Zeichen zur Beendigung der gemeinsamen Chinapolitik und zum Beginn der souveränen Chinapolitik gegeben. b) Mit den japanischen Einkaufsversprechungen wird nicht ein neuer Kaufzettel ausgeschrieben, sondern die bereits beschlossene Einkaufsliste Japans soll von den USA eben in kürzerer Zeit ausgeliefert werden; Yenabwertung als Handelsregulierung zugunsten der USA wurde von Tanaka nicht abgelehnt, aber zur Seite geschoben. c) Das japanisch-amerikanische Bündnis ist auch in den Tiefpunkten der Beziehungen zwischen den beiden Staaten nie angefochten worden — doch diesmal weigerten sich die Japaner, die Sicherheit Südkoreas und Taiwans als gemeinsame Angelegenheit zu bezeichnen.

Frei von vielen USA-Bindungen wird Tanaka im September Tschu En-lai in Peking gegenüberstehen. „Längst aus dem Schatten der amerikanischen Vormundschaft getreten, kann Tanaka in Peking die Morgenröte einer chinesisch-japanischen Politik der Ergänzung genießen.“ (Aus: Yomiuri, Tokio.) Das japanische Führungstriumvirat verhehlt nicht, daß es gerade diesen Genuß sucht. Peking entmutigt nicht die hoffnungsfrohen Japaner. Ministerpräsident Tanaka, Außenminister Ohira, Vizepremier Miki verkörpern das Ende der Periode „japanischamerikanischer Schicksalsgemeinschaft“ und den Beginn der Periode „Wir nehmen das Schicksal in unsere eigenen Hände“. Zwischen Japan und den USA gab es bis zum Abgang des Ministerpräsidenten Sato Beziehungen besonderer Art. Die USA hatten 1945 das alte Japan in tiefe Bewußtlosigkeit geschlagen. Dann saßen sie am Krankenbett, als der Patient aus der Schockbehandlung erwachte und führten ihn der Genesung zu. Selbst als der Genesene mit unerwarteter Vitalität in den wirtschaftlichen Lebensraum des Beschützers einzudringen begann, beließen die USA — aus eigenen Sicherheitserwägungen natürlich — dem Schützling fast gratis ihren Bündnisschutz und vollkommen gratis den Nuklearschirm.

Die Mentalität des Führungstriumvirats ist der Schlüssel zum Beziehungsdreieck Japan-China-USA. Tanaka ist ein Politiker des klassischen Nippon der unmittelbaren Vorkriegszeit — modern verpackt; nicht Bürger mit Regierungsverantwortung, sondern Exekutivorgan expansiver Kreise — heute ausschließlich wirtschaftsexpansiver. Außenminister Ohiro ist ein Erzfcon-servativer mit instinktiven Ressentiments gegen den Westen und Senti-ments für den japanischen Umweltsauftrag. Miki ist der einzige mit westlichen Gedankenzügen — ein Linksliberaler. Man darf nicht vergessen, daß der Zengakuren-Studen-ten-Antiamerikanismus rebellischer Samurai links geprägt war. Dahinter und zeitbeständiger stand immer der ausgereifte Antiamerikanismus der japanischen Groß- und Großraumwirtschaft. Sie streben seit hundert Jahren nach Ebenbürtigkeit mit dem Westen und das Überleben ihres rohstoffarmen Landes durch Identifizierung von Japans Politik und Verflechtung von Japans Wirtschaft mit der ostasiatischen Nachbarschaft an.
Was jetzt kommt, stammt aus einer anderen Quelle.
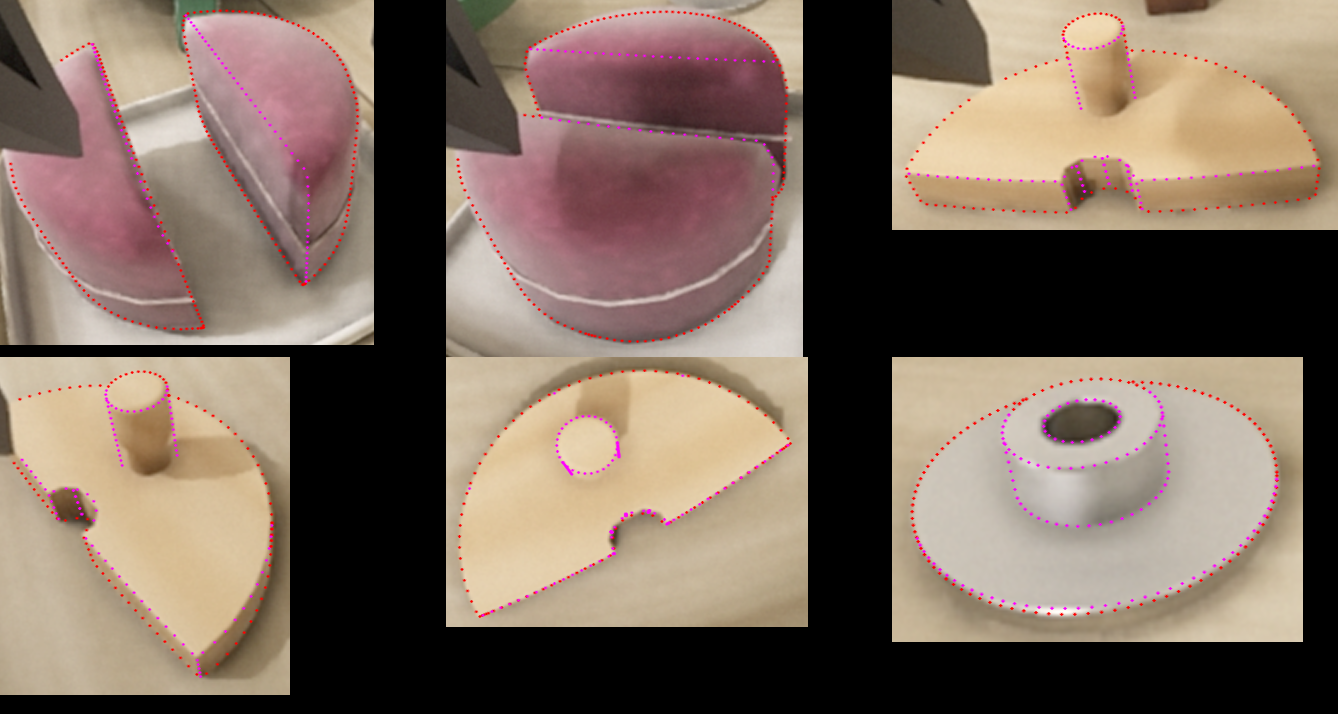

In Peking ist alles auf freundlichen Empfang eingestellt. Natürlich weiß man dort, daß Japans Bündnis mit den USA ein Sicherheitselement der japanischen Politik ist und Tokio auf den amerikanischen Nuklear -schirm nicht verzichten will. Wenn aber weit und breit kein Atomregen droht, könnte vielleicht der Schirm zusammengefaltet werden. Nordkoreas allmächtiger Kim il Sung schickt statt Infiltranten und Waffen echte Friedensunterhändler nach Südkorea. Und Peking bläst jede Wolke vom blauen Himmel — östlich von Dakka. Und das ist für China das Gegengewicht gegen die sowjetische Bedrohung vom Westen und vom Indischen Subkontinent her.